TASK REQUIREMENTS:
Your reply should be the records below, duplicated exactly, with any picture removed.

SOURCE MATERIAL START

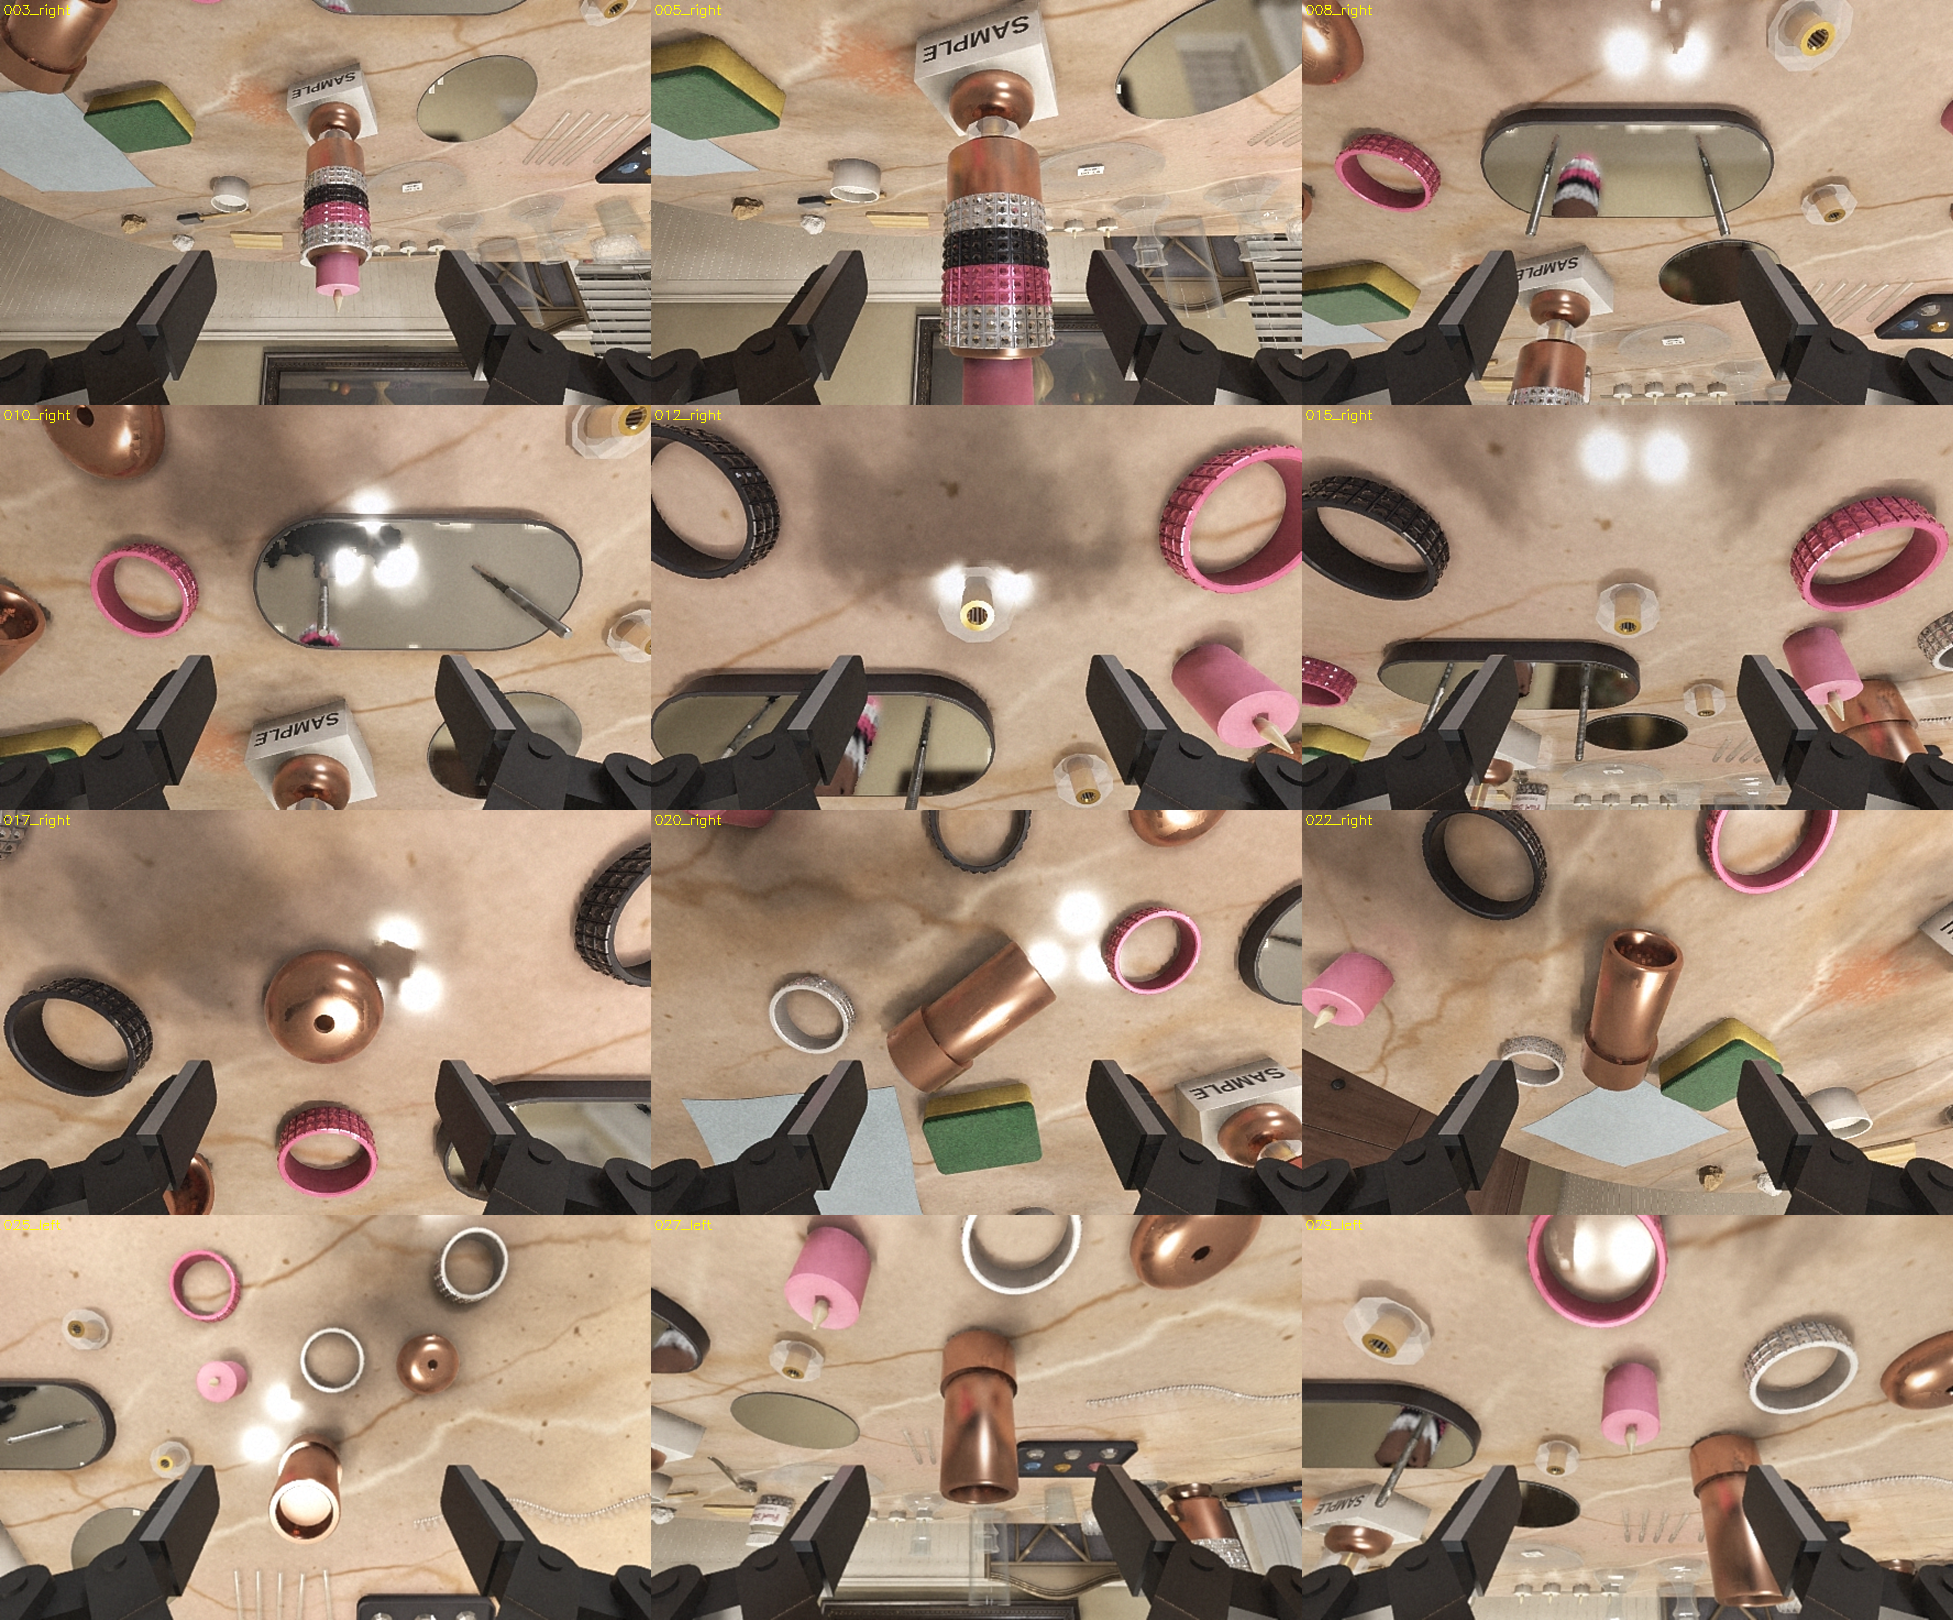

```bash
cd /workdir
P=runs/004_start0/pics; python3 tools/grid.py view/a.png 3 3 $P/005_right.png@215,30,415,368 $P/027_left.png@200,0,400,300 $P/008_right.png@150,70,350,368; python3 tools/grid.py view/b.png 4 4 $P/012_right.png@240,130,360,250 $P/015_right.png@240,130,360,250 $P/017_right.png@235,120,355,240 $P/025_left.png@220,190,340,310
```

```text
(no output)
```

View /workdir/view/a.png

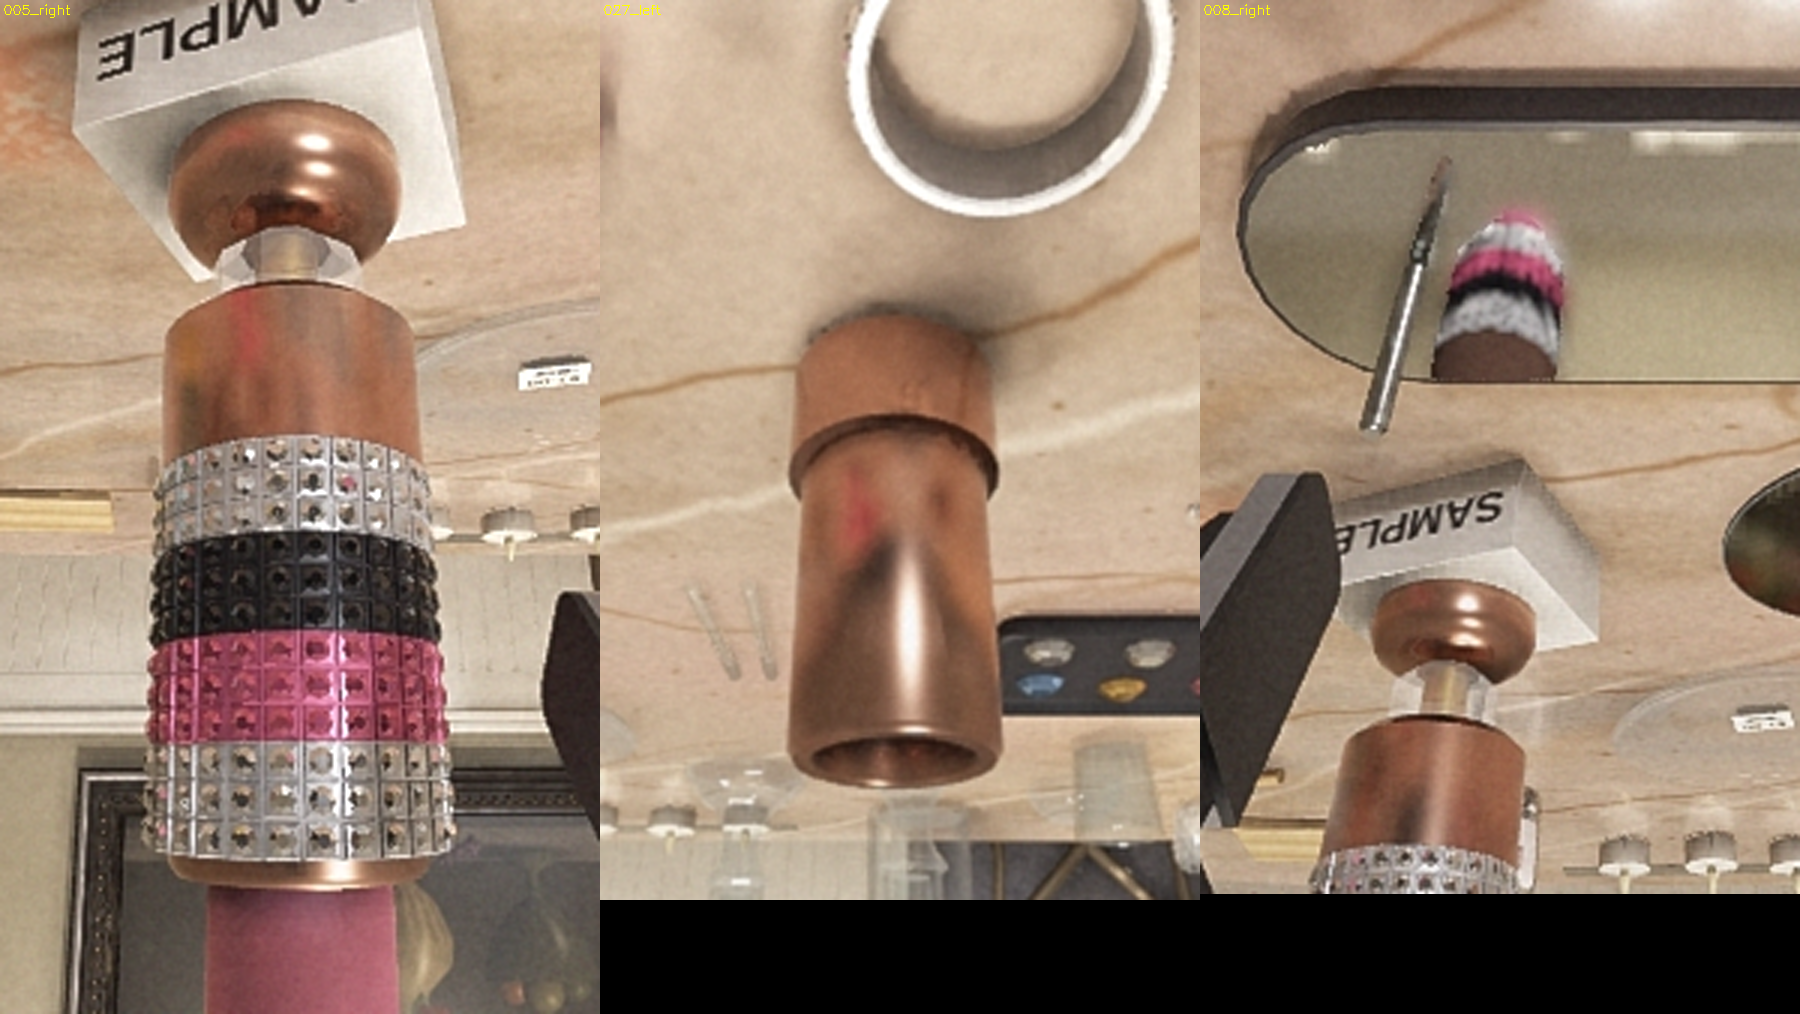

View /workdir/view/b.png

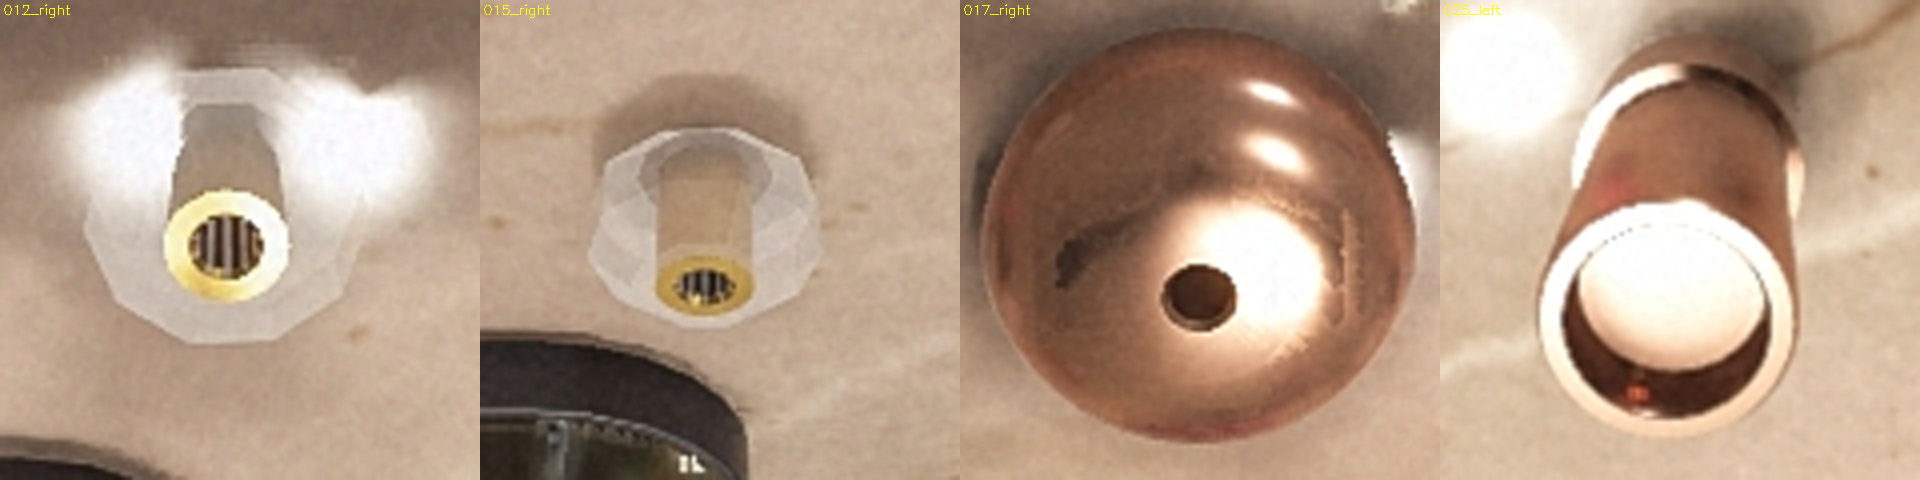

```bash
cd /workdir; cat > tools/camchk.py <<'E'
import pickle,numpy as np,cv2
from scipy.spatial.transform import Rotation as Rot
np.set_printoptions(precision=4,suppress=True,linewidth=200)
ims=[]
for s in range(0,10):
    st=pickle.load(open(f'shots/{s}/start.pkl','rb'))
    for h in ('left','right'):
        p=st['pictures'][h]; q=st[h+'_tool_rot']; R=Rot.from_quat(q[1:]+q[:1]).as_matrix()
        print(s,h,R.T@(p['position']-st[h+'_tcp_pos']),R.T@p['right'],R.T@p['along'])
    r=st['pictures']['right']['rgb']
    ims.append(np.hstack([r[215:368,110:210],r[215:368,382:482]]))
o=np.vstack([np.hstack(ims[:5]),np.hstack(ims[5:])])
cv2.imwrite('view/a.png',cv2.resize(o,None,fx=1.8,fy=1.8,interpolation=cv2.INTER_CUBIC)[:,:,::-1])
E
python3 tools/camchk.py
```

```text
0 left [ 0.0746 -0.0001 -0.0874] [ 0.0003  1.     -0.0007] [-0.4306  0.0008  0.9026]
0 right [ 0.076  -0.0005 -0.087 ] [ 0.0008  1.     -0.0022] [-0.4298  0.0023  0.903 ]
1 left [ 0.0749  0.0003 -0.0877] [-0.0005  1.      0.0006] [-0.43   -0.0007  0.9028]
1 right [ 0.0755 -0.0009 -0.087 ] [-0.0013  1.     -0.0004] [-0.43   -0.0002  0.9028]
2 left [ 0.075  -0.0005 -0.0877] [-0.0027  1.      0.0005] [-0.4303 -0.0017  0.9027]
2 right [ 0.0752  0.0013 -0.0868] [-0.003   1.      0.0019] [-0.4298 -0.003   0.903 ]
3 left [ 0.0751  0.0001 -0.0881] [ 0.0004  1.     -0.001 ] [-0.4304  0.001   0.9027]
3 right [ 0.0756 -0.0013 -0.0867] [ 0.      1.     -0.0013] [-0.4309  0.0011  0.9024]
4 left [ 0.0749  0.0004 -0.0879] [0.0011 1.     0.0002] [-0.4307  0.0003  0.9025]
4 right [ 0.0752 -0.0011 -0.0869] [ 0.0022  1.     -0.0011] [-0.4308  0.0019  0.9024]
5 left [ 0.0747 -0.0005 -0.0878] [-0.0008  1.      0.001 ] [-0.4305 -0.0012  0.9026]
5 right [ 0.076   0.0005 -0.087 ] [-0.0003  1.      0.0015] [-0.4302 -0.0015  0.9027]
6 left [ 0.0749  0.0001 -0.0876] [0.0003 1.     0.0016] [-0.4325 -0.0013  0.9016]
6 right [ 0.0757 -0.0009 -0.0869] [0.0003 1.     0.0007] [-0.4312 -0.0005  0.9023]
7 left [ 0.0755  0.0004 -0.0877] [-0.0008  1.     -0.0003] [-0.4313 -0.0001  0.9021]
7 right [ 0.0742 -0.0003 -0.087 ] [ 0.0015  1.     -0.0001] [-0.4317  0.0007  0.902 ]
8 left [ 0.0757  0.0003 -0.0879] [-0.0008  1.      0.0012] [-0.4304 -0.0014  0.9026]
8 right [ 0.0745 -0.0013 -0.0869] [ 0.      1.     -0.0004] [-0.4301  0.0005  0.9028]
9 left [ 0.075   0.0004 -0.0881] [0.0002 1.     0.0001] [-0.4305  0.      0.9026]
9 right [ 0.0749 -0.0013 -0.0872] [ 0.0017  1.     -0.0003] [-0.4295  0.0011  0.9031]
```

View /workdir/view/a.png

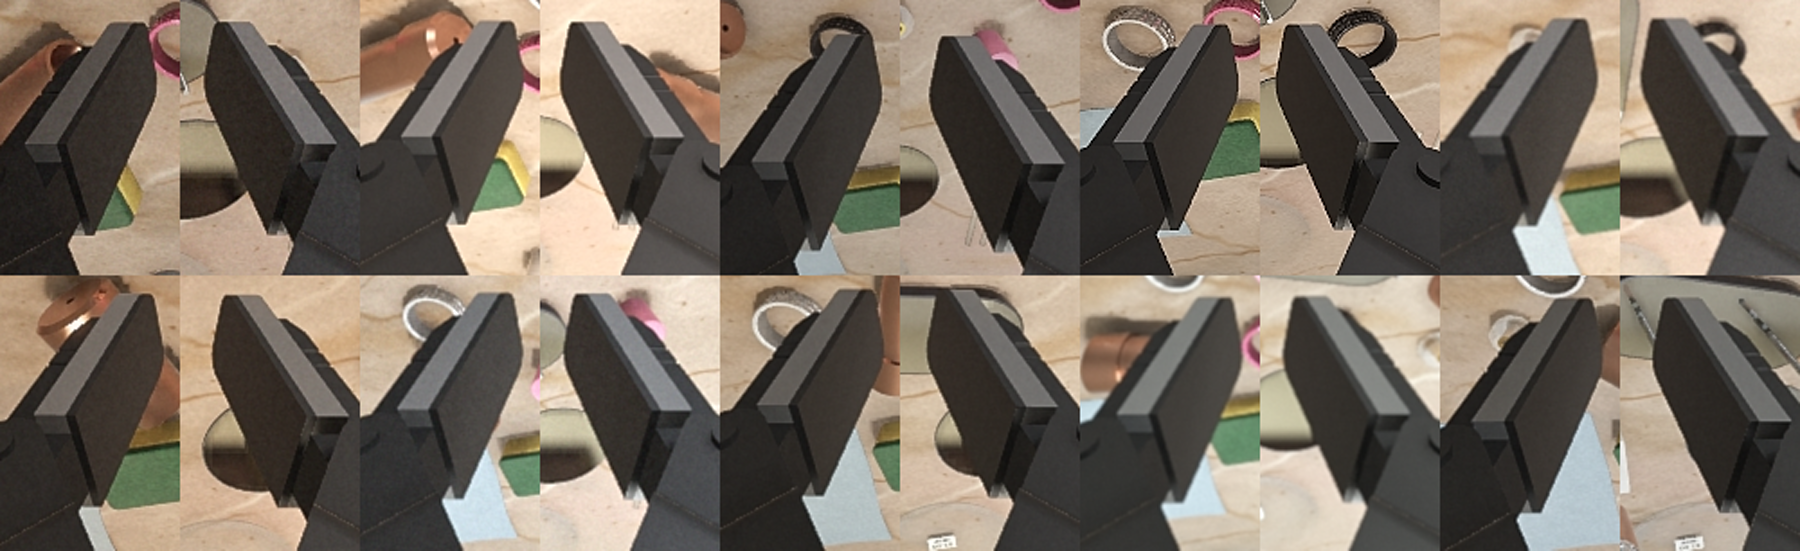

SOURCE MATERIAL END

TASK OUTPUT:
```bash
cd /workdir
P=runs/004_start0/pics; python3 tools/grid.py view/a.png 3 3 $P/005_right.png@215,30,415,368 $P/027_left.png@200,0,400,300 $P/008_right.png@150,70,350,368; python3 tools/grid.py view/b.png 4 4 $P/012_right.png@240,130,360,250 $P/015_right.png@240,130,360,250 $P/017_right.png@235,120,355,240 $P/025_left.png@220,190,340,310
```

```text
(no output)
```

View /workdir/view/a.png


View /workdir/view/b.png


```bash
cd /workdir; cat > tools/camchk.py <<'E'
import pickle,numpy as np,cv2
from scipy.spatial.transform import Rotation as Rot
np.set_printoptions(precision=4,suppress=True,linewidth=200)
ims=[]
for s in range(0,10):
    st=pickle.load(open(f'shots/{s}/start.pkl','rb'))
    for h in ('left','right'):
        p=st['pictures'][h]; q=st[h+'_tool_rot']; R=Rot.from_quat(q[1:]+q[:1]).as_matrix()
        print(s,h,R.T@(p['position']-st[h+'_tcp_pos']),R.T@p['right'],R.T@p['along'])
    r=st['pictures']['right']['rgb']
    ims.append(np.hstack([r[215:368,110:210],r[215:368,382:482]]))
o=np.vstack([np.hstack(ims[:5]),np.hstack(ims[5:])])
cv2.imwrite('view/a.png',cv2.resize(o,None,fx=1.8,fy=1.8,interpolation=cv2.INTER_CUBIC)[:,:,::-1])
E
python3 tools/camchk.py
```

```text
0 left [ 0.0746 -0.0001 -0.0874] [ 0.0003  1.     -0.0007] [-0.4306  0.0008  0.9026]
0 right [ 0.076  -0.0005 -0.087 ] [ 0.0008  1.     -0.0022] [-0.4298  0.0023  0.903 ]
1 left [ 0.0749  0.0003 -0.0877] [-0.0005  1.      0.0006] [-0.43   -0.0007  0.9028]
1 right [ 0.0755 -0.0009 -0.087 ] [-0.0013  1.     -0.0004] [-0.43   -0.0002  0.9028]
2 left [ 0.075  -0.0005 -0.0877] [-0.0027  1.      0.0005] [-0.4303 -0.0017  0.9027]
2 right [ 0.0752  0.0013 -0.0868] [-0.003   1.      0.0019] [-0.4298 -0.003   0.903 ]
3 left [ 0.0751  0.0001 -0.0881] [ 0.0004  1.     -0.001 ] [-0.4304  0.001   0.9027]
3 right [ 0.0756 -0.0013 -0.0867] [ 0.      1.     -0.0013] [-0.4309  0.0011  0.9024]
4 left [ 0.0749  0.0004 -0.0879] [0.0011 1.     0.0002] [-0.4307  0.0003  0.9025]
4 right [ 0.0752 -0.0011 -0.0869] [ 0.0022  1.     -0.0011] [-0.4308  0.0019  0.9024]
5 left [ 0.0747 -0.0005 -0.0878] [-0.0008  1.      0.001 ] [-0.4305 -0.0012  0.9026]
5 right [ 0.076   0.0005 -0.087 ] [-0.0003  1.      0.0015] [-0.4302 -0.0015  0.9027]
6 left [ 0.0749  0.0001 -0.0876] [0.0003 1.     0.0016] [-0.4325 -0.0013  0.9016]
6 right [ 0.0757 -0.0009 -0.0869] [0.0003 1.     0.0007] [-0.4312 -0.0005  0.9023]
7 left [ 0.0755  0.0004 -0.0877] [-0.0008  1.     -0.0003] [-0.4313 -0.0001  0.9021]
7 right [ 0.0742 -0.0003 -0.087 ] [ 0.0015  1.     -0.0001] [-0.4317  0.0007  0.902 ]
8 left [ 0.0757  0.0003 -0.0879] [-0.0008  1.      0.0012] [-0.4304 -0.0014  0.9026]
8 right [ 0.0745 -0.0013 -0.0869] [ 0.      1.     -0.0004] [-0.4301  0.0005  0.9028]
9 left [ 0.075   0.0004 -0.0881] [0.0002 1.     0.0001] [-0.4305  0.      0.9026]
9 right [ 0.0749 -0.0013 -0.0872] [ 0.0017  1.     -0.0003] [-0.4295  0.0011  0.9031]
```

View /workdir/view/a.png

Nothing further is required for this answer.